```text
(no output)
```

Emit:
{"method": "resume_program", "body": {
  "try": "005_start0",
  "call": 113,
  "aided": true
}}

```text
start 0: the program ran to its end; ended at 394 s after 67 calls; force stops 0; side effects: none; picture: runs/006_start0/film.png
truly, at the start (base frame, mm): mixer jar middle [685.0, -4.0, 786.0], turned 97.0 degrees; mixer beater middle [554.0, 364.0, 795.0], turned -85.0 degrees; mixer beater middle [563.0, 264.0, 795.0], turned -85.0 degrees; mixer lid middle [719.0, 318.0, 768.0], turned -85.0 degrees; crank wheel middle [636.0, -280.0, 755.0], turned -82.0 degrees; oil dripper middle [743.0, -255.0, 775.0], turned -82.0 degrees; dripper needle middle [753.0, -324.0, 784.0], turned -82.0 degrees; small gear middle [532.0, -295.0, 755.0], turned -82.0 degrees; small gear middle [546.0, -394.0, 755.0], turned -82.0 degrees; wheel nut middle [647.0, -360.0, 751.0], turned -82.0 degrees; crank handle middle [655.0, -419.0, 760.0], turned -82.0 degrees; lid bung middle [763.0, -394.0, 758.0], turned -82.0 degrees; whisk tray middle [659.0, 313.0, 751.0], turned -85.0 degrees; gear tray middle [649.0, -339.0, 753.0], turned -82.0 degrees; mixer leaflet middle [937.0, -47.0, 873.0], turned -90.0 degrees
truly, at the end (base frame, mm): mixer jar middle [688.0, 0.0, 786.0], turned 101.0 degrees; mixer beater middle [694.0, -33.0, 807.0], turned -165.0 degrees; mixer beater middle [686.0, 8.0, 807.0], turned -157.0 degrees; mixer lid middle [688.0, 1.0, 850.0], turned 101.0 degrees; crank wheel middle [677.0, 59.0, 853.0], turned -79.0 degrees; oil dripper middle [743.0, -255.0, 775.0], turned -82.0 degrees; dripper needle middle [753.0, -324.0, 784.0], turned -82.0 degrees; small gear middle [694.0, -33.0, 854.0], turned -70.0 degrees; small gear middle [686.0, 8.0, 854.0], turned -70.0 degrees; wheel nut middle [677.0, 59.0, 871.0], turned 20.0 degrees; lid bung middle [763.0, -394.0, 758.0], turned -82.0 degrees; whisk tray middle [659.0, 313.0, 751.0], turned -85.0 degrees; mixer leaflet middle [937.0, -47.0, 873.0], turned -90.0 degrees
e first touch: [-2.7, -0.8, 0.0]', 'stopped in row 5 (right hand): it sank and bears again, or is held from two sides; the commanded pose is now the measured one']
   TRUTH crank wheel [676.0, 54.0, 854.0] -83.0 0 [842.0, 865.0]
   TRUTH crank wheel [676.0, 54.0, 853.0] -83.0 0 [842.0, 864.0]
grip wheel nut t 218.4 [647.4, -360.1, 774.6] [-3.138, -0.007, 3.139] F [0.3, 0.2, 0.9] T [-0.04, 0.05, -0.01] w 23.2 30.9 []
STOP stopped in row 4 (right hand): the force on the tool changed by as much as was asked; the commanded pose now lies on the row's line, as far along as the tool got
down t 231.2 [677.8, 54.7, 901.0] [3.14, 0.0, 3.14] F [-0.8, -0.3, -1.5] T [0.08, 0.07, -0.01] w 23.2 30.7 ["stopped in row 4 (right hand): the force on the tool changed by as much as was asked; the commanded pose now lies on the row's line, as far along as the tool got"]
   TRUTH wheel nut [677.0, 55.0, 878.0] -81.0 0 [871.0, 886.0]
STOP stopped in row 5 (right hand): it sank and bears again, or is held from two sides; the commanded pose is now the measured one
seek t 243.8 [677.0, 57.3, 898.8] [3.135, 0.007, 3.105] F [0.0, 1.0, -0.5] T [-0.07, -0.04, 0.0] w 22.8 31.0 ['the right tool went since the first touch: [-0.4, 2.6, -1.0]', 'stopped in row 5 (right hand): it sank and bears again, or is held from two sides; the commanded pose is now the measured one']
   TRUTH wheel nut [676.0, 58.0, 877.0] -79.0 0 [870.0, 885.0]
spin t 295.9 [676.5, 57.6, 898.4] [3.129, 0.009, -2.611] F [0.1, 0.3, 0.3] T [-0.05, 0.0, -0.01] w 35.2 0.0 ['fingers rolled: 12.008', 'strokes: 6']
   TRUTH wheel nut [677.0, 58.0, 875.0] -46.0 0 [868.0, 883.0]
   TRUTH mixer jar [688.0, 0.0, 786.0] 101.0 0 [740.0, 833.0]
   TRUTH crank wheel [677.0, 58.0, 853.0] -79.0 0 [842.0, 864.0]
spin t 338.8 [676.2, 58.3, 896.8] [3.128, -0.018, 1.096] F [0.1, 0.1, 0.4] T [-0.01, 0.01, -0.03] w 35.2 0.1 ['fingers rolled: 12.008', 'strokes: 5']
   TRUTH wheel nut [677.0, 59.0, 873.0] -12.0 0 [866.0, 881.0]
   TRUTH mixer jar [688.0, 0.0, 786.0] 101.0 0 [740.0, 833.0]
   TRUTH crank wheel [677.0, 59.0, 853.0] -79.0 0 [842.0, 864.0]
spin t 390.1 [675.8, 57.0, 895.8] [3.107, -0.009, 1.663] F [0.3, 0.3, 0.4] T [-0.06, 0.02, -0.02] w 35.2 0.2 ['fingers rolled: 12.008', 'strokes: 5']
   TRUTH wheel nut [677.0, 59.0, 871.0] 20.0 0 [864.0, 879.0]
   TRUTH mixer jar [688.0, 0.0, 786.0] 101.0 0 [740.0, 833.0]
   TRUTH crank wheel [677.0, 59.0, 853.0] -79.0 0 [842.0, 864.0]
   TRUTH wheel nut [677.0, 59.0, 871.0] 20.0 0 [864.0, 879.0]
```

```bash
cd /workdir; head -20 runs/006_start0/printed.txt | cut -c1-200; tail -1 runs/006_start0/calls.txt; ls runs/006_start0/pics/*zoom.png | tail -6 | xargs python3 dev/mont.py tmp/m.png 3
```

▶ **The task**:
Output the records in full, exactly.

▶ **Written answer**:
```text
(no output)
```

Emit:
{"method": "resume_program", "body": {
  "try": "005_start0",
  "call": 113,
  "aided": true
}}

```text
start 0: the program ran to its end; ended at 394 s after 67 calls; force stops 0; side effects: none; picture: runs/006_start0/film.png
truly, at the start (base frame, mm): mixer jar middle [685.0, -4.0, 786.0], turned 97.0 degrees; mixer beater middle [554.0, 364.0, 795.0], turned -85.0 degrees; mixer beater middle [563.0, 264.0, 795.0], turned -85.0 degrees; mixer lid middle [719.0, 318.0, 768.0], turned -85.0 degrees; crank wheel middle [636.0, -280.0, 755.0], turned -82.0 degrees; oil dripper middle [743.0, -255.0, 775.0], turned -82.0 degrees; dripper needle middle [753.0, -324.0, 784.0], turned -82.0 degrees; small gear middle [532.0, -295.0, 755.0], turned -82.0 degrees; small gear middle [546.0, -394.0, 755.0], turned -82.0 degrees; wheel nut middle [647.0, -360.0, 751.0], turned -82.0 degrees; crank handle middle [655.0, -419.0, 760.0], turned -82.0 degrees; lid bung middle [763.0, -394.0, 758.0], turned -82.0 degrees; whisk tray middle [659.0, 313.0, 751.0], turned -85.0 degrees; gear tray middle [649.0, -339.0, 753.0], turned -82.0 degrees; mixer leaflet middle [937.0, -47.0, 873.0], turned -90.0 degrees
truly, at the end (base frame, mm): mixer jar middle [688.0, 0.0, 786.0], turned 101.0 degrees; mixer beater middle [694.0, -33.0, 807.0], turned -165.0 degrees; mixer beater middle [686.0, 8.0, 807.0], turned -157.0 degrees; mixer lid middle [688.0, 1.0, 850.0], turned 101.0 degrees; crank wheel middle [677.0, 59.0, 853.0], turned -79.0 degrees; oil dripper middle [743.0, -255.0, 775.0], turned -82.0 degrees; dripper needle middle [753.0, -324.0, 784.0], turned -82.0 degrees; small gear middle [694.0, -33.0, 854.0], turned -70.0 degrees; small gear middle [686.0, 8.0, 854.0], turned -70.0 degrees; wheel nut middle [677.0, 59.0, 871.0], turned 20.0 degrees; lid bung middle [763.0, -394.0, 758.0], turned -82.0 degrees; whisk tray middle [659.0, 313.0, 751.0], turned -85.0 degrees; mixer leaflet middle [937.0, -47.0, 873.0], turned -90.0 degrees
e first touch: [-2.7, -0.8, 0.0]', 'stopped in row 5 (right hand): it sank and bears again, or is held from two sides; the commanded pose is now the measured one']
   TRUTH crank wheel [676.0, 54.0, 854.0] -83.0 0 [842.0, 865.0]
   TRUTH crank wheel [676.0, 54.0, 853.0] -83.0 0 [842.0, 864.0]
grip wheel nut t 218.4 [647.4, -360.1, 774.6] [-3.138, -0.007, 3.139] F [0.3, 0.2, 0.9] T [-0.04, 0.05, -0.01] w 23.2 30.9 []
STOP stopped in row 4 (right hand): the force on the tool changed by as much as was asked; the commanded pose now lies on the row's line, as far along as the tool got
down t 231.2 [677.8, 54.7, 901.0] [3.14, 0.0, 3.14] F [-0.8, -0.3, -1.5] T [0.08, 0.07, -0.01] w 23.2 30.7 ["stopped in row 4 (right hand): the force on the tool changed by as much as was asked; the commanded pose now lies on the row's line, as far along as the tool got"]
   TRUTH wheel nut [677.0, 55.0, 878.0] -81.0 0 [871.0, 886.0]
STOP stopped in row 5 (right hand): it sank and bears again, or is held from two sides; the commanded pose is now the measured one
seek t 243.8 [677.0, 57.3, 898.8] [3.135, 0.007, 3.105] F [0.0, 1.0, -0.5] T [-0.07, -0.04, 0.0] w 22.8 31.0 ['the right tool went since the first touch: [-0.4, 2.6, -1.0]', 'stopped in row 5 (right hand): it sank and bears again, or is held from two sides; the commanded pose is now the measured one']
   TRUTH wheel nut [676.0, 58.0, 877.0] -79.0 0 [870.0, 885.0]
spin t 295.9 [676.5, 57.6, 898.4] [3.129, 0.009, -2.611] F [0.1, 0.3, 0.3] T [-0.05, 0.0, -0.01] w 35.2 0.0 ['fingers rolled: 12.008', 'strokes: 6']
   TRUTH wheel nut [677.0, 58.0, 875.0] -46.0 0 [868.0, 883.0]
   TRUTH mixer jar [688.0, 0.0, 786.0] 101.0 0 [740.0, 833.0]
   TRUTH crank wheel [677.0, 58.0, 853.0] -79.0 0 [842.0, 864.0]
spin t 338.8 [676.2, 58.3, 896.8] [3.128, -0.018, 1.096] F [0.1, 0.1, 0.4] T [-0.01, 0.01, -0.03] w 35.2 0.1 ['fingers rolled: 12.008', 'strokes: 5']
   TRUTH wheel nut [677.0, 59.0, 873.0] -12.0 0 [866.0, 881.0]
   TRUTH mixer jar [688.0, 0.0, 786.0] 101.0 0 [740.0, 833.0]
   TRUTH crank wheel [677.0, 59.0, 853.0] -79.0 0 [842.0, 864.0]
spin t 390.1 [675.8, 57.0, 895.8] [3.107, -0.009, 1.663] F [0.3, 0.3, 0.4] T [-0.06, 0.02, -0.02] w 35.2 0.2 ['fingers rolled: 12.008', 'strokes: 5']
   TRUTH wheel nut [677.0, 59.0, 871.0] 20.0 0 [864.0, 879.0]
   TRUTH mixer jar [688.0, 0.0, 786.0] 101.0 0 [740.0, 833.0]
   TRUTH crank wheel [677.0, 59.0, 853.0] -79.0 0 [842.0, 864.0]
   TRUTH wheel nut [677.0, 59.0, 871.0] 20.0 0 [864.0, 879.0]
```

```bash
cd /workdir; head -20 runs/006_start0/printed.txt | cut -c1-200; tail -1 runs/006_start0/calls.txt; ls runs/006_start0/pics/*zoom.png | tail -6 | xargs python3 dev/mont.py tmp/m.png 3
```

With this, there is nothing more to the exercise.